Many schools have conventionally favored students who excel in the linguistic and analytical fields because these skills are extremely esteemed in our culture. However, this traditional approach put some students behind to stumble blindly through an educational system which disregards their unique abilities.
This does not entail that development of linguistic and analytical skills be abandoned in favor of nontraditional approaches to education. What this says is that nontraditional approaches should be joined to create a method of education best suited to the students who occupy our classrooms.
Howard Gardner, the psychologist who developed the theory of multiple intelligences posits that there is a balance which teaches students what they need to know to be successful in a manner that compliments the unique abilities that each individual possesses.

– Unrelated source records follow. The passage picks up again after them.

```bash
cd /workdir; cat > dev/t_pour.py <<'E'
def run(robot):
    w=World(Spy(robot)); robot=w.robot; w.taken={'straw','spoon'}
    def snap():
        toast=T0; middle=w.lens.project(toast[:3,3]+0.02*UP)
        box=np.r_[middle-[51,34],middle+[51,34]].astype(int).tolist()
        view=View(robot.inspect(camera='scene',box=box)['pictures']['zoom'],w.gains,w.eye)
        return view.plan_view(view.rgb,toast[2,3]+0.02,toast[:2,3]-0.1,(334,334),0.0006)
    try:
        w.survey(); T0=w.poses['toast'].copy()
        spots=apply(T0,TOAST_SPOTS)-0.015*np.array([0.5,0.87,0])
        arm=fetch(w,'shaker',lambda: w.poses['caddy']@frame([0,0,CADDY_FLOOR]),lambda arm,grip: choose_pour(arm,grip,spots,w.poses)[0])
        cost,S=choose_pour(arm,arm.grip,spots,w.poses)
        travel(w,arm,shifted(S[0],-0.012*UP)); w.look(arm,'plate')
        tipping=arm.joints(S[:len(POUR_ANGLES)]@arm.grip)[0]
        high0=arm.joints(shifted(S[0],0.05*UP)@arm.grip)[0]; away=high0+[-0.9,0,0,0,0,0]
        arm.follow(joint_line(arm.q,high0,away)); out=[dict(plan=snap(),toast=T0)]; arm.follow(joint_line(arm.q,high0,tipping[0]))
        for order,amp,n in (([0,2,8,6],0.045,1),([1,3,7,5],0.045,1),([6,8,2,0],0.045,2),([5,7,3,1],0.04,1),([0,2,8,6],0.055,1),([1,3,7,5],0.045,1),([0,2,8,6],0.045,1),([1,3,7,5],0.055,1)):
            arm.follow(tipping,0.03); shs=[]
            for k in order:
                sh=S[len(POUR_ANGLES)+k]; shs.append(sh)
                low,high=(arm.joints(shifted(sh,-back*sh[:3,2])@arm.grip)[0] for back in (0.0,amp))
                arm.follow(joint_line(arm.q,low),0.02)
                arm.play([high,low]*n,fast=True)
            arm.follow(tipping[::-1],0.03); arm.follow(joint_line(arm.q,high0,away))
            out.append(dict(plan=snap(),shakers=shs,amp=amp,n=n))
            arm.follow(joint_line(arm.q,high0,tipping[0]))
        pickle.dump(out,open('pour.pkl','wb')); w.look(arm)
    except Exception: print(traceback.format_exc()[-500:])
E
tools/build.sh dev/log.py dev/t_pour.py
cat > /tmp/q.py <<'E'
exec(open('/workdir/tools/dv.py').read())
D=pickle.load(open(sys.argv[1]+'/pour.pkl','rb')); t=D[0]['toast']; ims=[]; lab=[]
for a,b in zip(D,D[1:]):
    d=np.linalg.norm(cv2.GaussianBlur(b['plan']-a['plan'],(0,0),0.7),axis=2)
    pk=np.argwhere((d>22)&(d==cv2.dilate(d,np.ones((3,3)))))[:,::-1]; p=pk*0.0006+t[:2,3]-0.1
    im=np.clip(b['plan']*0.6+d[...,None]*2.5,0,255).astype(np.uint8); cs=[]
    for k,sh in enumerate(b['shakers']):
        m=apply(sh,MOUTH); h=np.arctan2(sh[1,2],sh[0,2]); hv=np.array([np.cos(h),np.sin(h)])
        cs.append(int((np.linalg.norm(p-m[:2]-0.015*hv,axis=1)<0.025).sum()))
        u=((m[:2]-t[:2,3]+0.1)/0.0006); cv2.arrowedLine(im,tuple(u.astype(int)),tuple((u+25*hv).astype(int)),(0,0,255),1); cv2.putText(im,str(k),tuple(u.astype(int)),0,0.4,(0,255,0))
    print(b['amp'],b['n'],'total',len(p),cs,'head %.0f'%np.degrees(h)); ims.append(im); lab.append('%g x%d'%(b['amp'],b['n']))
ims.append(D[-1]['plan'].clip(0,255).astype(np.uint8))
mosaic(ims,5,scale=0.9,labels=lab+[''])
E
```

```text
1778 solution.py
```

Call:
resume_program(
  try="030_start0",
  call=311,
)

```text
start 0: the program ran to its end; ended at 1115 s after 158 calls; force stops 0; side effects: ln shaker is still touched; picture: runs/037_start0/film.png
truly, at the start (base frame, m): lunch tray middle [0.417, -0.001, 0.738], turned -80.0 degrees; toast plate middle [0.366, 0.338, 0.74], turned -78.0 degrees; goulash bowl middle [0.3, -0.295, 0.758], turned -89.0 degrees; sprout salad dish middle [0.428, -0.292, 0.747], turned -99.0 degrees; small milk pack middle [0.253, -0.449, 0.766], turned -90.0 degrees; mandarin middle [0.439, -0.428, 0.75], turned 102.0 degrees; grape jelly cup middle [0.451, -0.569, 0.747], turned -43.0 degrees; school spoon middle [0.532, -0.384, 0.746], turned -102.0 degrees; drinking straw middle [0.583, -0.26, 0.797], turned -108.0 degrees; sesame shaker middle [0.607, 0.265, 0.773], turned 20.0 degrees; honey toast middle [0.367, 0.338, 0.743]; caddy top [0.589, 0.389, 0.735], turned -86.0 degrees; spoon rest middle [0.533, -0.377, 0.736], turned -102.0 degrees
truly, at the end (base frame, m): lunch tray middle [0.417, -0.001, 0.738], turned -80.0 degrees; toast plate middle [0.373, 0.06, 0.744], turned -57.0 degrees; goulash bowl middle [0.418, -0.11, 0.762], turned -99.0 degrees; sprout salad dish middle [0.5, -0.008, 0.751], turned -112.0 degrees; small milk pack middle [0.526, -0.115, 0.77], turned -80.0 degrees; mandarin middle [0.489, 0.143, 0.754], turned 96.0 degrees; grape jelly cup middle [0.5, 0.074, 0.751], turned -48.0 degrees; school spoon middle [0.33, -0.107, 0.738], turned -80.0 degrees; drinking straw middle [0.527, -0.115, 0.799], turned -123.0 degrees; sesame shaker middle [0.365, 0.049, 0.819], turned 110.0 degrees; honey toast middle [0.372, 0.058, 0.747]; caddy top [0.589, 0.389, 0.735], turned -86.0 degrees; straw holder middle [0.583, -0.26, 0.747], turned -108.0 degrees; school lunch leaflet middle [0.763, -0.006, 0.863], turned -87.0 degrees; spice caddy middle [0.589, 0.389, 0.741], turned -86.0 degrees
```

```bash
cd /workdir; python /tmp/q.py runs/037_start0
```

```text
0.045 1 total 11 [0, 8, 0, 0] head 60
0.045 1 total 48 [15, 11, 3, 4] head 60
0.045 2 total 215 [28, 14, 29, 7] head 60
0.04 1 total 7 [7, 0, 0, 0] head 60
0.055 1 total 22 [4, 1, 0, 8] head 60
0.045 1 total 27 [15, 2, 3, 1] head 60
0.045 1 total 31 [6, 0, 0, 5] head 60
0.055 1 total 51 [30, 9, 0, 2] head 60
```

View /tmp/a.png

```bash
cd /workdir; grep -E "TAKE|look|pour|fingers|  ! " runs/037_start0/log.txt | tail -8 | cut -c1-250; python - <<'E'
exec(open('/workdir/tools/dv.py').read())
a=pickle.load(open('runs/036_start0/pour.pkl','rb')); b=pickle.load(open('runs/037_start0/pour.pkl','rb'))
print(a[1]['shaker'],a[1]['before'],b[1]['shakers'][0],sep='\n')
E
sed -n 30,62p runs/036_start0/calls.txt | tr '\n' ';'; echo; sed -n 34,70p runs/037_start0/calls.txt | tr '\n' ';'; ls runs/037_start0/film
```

So, how does one implements the multiple intelligences into the classroom? Much has been done in the name of multiple intelligences without actually invigorating any part of a child’s brain. For instance, running around a classroom aimlessly cannot be said to address the bodily-kinesthetic intelligence if not an extra component of the activity triggers thought on the part of the student. But a student who creates a dance out of a work of literature and communes the essence of that work to an audience is evidently signifying the bodily-kinesthetic intelligence.
Here is one idea of a lesson targeting a range of intelligences:
Think of a scenario, controversial one works best. The scenario will relate to your content and ask your students to discuss it. First, read the scenarios out loud to your students then ask them to work in groups to answer questions about the scenario. The groups will come up with a consensus of their opinions and would later share what they have discussed among themselves in the class.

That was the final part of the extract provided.